Не мешкая, она кинулась занимать. В потревоженном воздухе потянулся, щекоча ноздри, запах ее духов. Расположившись у стены, я мог обозревать почти весь зал. Красные обои истерлись на выступах, а ковер, пожалуй, доживает последние денечки. Но все равно зал смотрится приятно: посетителей много, и это его оживляет. Я отхлебнул глоток, первый за день, смакуя хмельной горький привкус, и поймал взгляд какого‑то парня: облокотившись о дальний конец стойки, он глазел на нас. Повернувшись, он что‑то сказал спутнику, тог оглянулся тоже. Оба молодые. На одном черная куртка на «молниях», на другом – в яркую клетку. Что‑то я их не приметил, когда мы входили с Юнис. Позже появились?

– Ну а как продвигается исследование? – спросил я.

– Какое?

– Души моего знаменитого брата.

– Ах вон оно что! Он полон тайн и загадок, правда?

– Не стану отрицать. Как он себя ведет? Примерно?

– Представления не имею.

– Видно, неточно спросил. Как он? Как себя чувствует?

– По – моему, с ним было все в норме в нашу последнюю встречу.
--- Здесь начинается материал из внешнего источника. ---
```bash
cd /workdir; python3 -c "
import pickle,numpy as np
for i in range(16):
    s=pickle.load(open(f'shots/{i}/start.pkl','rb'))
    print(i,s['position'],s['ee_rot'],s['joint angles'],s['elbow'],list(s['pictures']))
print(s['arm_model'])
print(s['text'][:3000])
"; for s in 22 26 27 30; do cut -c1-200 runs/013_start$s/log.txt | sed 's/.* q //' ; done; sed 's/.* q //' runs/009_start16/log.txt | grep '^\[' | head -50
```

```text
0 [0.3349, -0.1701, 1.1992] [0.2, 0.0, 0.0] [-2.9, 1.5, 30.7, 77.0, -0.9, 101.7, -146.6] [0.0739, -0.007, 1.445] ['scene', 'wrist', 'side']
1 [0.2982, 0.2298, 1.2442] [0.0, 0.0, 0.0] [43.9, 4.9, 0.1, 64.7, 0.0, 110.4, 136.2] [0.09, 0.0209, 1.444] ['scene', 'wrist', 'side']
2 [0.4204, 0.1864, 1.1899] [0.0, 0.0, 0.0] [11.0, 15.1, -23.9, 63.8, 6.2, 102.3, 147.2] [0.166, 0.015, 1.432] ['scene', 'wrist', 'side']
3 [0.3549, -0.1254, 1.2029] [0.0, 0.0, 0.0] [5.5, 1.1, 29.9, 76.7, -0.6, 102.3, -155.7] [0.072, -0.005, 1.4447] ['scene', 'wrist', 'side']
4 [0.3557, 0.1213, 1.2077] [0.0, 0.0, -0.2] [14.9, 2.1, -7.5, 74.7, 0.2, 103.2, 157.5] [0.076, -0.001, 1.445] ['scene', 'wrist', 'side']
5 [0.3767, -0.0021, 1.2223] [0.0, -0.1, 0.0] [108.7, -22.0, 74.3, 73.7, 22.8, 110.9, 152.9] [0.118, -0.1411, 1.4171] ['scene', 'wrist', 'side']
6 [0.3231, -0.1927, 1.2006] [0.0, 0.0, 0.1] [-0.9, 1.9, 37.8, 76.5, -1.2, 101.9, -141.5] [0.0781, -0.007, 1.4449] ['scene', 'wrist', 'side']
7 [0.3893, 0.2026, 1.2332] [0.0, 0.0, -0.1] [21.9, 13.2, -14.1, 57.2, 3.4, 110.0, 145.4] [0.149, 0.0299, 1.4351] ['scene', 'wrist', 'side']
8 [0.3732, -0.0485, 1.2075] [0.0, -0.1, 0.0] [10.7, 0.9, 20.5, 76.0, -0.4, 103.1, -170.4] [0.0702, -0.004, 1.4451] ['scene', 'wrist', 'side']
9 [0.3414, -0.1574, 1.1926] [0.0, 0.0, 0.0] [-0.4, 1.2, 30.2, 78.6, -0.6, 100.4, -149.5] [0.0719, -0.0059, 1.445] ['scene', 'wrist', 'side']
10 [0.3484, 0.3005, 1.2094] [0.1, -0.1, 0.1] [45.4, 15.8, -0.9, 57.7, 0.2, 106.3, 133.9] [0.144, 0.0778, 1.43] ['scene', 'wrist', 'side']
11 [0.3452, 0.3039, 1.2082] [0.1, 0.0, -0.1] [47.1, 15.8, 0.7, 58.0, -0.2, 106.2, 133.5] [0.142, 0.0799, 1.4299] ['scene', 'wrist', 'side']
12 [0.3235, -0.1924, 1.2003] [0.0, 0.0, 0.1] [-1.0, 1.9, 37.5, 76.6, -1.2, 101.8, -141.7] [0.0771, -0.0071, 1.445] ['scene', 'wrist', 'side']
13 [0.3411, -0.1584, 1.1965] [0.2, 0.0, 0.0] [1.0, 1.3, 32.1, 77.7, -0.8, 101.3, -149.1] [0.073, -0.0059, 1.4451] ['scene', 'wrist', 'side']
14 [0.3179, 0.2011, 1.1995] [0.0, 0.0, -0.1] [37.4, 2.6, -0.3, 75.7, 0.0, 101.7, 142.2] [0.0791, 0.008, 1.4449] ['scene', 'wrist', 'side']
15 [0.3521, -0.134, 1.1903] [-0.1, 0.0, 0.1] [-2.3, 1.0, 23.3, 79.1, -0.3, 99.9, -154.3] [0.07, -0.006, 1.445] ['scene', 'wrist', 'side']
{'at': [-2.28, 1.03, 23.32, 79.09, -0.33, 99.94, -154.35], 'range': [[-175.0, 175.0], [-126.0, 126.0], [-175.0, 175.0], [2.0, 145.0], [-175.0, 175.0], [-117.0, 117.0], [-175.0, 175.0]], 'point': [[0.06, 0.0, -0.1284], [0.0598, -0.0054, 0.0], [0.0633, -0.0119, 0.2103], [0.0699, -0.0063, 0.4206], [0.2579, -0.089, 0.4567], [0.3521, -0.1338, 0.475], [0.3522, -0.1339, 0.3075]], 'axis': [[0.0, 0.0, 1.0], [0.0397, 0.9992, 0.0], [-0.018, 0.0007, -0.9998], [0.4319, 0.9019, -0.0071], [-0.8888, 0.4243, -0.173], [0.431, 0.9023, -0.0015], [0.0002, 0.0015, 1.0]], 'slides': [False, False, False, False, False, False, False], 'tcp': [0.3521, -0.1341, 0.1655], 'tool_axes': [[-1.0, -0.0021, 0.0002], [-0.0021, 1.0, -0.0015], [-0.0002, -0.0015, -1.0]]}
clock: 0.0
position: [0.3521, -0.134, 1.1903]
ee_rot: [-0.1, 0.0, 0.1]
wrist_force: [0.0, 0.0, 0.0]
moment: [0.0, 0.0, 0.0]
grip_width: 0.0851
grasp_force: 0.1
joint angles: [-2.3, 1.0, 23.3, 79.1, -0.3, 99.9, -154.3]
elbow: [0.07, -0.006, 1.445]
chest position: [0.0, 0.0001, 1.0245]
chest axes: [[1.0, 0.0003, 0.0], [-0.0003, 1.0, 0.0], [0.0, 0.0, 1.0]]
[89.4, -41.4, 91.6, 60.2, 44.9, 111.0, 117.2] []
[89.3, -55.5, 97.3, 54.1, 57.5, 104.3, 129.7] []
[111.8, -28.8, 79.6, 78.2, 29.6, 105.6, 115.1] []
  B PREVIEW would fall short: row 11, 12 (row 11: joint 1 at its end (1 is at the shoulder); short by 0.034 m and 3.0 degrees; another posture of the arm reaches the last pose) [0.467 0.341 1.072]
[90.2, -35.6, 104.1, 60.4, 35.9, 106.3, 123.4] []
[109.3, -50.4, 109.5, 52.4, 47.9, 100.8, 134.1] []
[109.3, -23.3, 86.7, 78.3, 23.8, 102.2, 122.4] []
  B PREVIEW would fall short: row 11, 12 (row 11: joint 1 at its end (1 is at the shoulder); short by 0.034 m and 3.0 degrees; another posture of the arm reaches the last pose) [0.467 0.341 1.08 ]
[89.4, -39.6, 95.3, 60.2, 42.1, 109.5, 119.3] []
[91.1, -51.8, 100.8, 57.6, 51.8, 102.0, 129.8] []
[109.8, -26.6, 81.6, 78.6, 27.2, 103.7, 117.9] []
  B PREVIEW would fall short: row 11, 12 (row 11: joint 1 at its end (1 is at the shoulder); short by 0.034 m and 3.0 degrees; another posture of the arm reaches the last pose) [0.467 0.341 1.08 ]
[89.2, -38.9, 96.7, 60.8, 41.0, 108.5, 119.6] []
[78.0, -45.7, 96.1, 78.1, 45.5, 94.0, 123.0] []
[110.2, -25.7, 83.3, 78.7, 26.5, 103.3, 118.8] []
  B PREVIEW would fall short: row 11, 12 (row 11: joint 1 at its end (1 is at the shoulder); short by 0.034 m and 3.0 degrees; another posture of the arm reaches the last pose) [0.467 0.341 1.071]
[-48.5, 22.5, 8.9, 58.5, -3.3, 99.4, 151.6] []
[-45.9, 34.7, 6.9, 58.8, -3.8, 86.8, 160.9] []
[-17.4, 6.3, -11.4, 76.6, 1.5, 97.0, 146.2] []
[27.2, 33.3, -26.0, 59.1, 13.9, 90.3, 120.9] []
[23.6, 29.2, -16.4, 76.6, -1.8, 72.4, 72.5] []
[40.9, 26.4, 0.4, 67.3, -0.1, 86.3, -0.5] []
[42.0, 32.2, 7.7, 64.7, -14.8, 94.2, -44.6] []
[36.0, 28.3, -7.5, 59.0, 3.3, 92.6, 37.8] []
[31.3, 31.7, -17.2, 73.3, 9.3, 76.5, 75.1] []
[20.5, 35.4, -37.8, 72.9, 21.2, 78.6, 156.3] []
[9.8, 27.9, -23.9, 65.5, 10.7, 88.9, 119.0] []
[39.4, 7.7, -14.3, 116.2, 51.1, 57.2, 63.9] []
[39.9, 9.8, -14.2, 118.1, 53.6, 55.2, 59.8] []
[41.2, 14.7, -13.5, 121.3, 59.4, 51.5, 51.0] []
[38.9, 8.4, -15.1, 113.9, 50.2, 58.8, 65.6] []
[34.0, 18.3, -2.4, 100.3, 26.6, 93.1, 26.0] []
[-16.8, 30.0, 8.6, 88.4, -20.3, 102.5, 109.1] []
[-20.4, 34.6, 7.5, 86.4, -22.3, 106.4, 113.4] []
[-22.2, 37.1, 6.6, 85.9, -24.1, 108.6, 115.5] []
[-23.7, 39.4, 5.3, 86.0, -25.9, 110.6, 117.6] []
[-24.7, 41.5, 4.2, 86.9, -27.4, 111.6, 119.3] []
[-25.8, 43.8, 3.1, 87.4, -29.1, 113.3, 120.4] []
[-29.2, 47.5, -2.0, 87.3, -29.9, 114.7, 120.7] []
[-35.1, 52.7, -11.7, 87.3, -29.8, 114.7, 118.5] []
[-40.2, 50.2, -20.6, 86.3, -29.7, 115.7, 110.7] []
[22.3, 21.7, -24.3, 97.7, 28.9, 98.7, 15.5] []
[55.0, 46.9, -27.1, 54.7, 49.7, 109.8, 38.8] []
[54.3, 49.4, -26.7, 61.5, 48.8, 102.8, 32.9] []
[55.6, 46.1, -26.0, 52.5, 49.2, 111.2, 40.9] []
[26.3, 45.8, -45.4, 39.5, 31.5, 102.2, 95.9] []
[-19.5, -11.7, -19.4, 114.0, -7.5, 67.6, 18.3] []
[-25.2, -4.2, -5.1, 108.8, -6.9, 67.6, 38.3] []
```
– Хм. А когда ж она состоялась?

– В понедельник.

– А сейчас он где?

– То есть как где? У вас.

– Уже нет. Я, э… подумал, что будет удобнее для всех, если он уедет. Эйлина‑то нездорова.

– А вы его когда видели?

– В понедельник в середине дня.

– И решили, что он нашел приют у меня?

– Понимаете… – я вертел в руках подставку из‑под кружки.

– Бонни разве как‑то намекнул на такой оборот?

– Не то чтобы. Но не сказал, где был и куда отправляется. Вот мне и подумалось.

Она визгливо хохотнула. И покраснела.

– Вообще не пойму, за кого вы оба меня принимаете.

– Ну не за такую уж недотрогу. Не столь обидчивую.

Мне никак не удавалось победить. Опять ее верх. Меня тянуло припомнить девице, что ведь это она сама хитростью набилась на знакомство с Бонни.

– Что же рассказывал вам про меня Бонни? – спросила Юнис.

– Мы про вас не сплетничали.

– Врете вы все. Сплетничали – и вы, и Бонни, и, уж конечно, Эйлина. От этого было не уйти, да вы сами того хотели?

– Ну может, мимоходом и сказали что. Как и вы с Бонни, конечно, говорили про нас.

– Вы – семья. Бонни о семьях не судачит. Он о личностях вообще не распространяется.

– Вот и ответ.

Парень в черной куртке отлепился от стойки и стал пробираться в нашем направлении. Мне показалось, идет он прямиком к нам. Сердце у меня заколотилось. Но парень затормозил у разукрашенного музыкального автомата – гиганта, установленного у столба в середине зала. Однако, наклонясь над ящиком и читая карточки, он снова кинул взгляд на нас.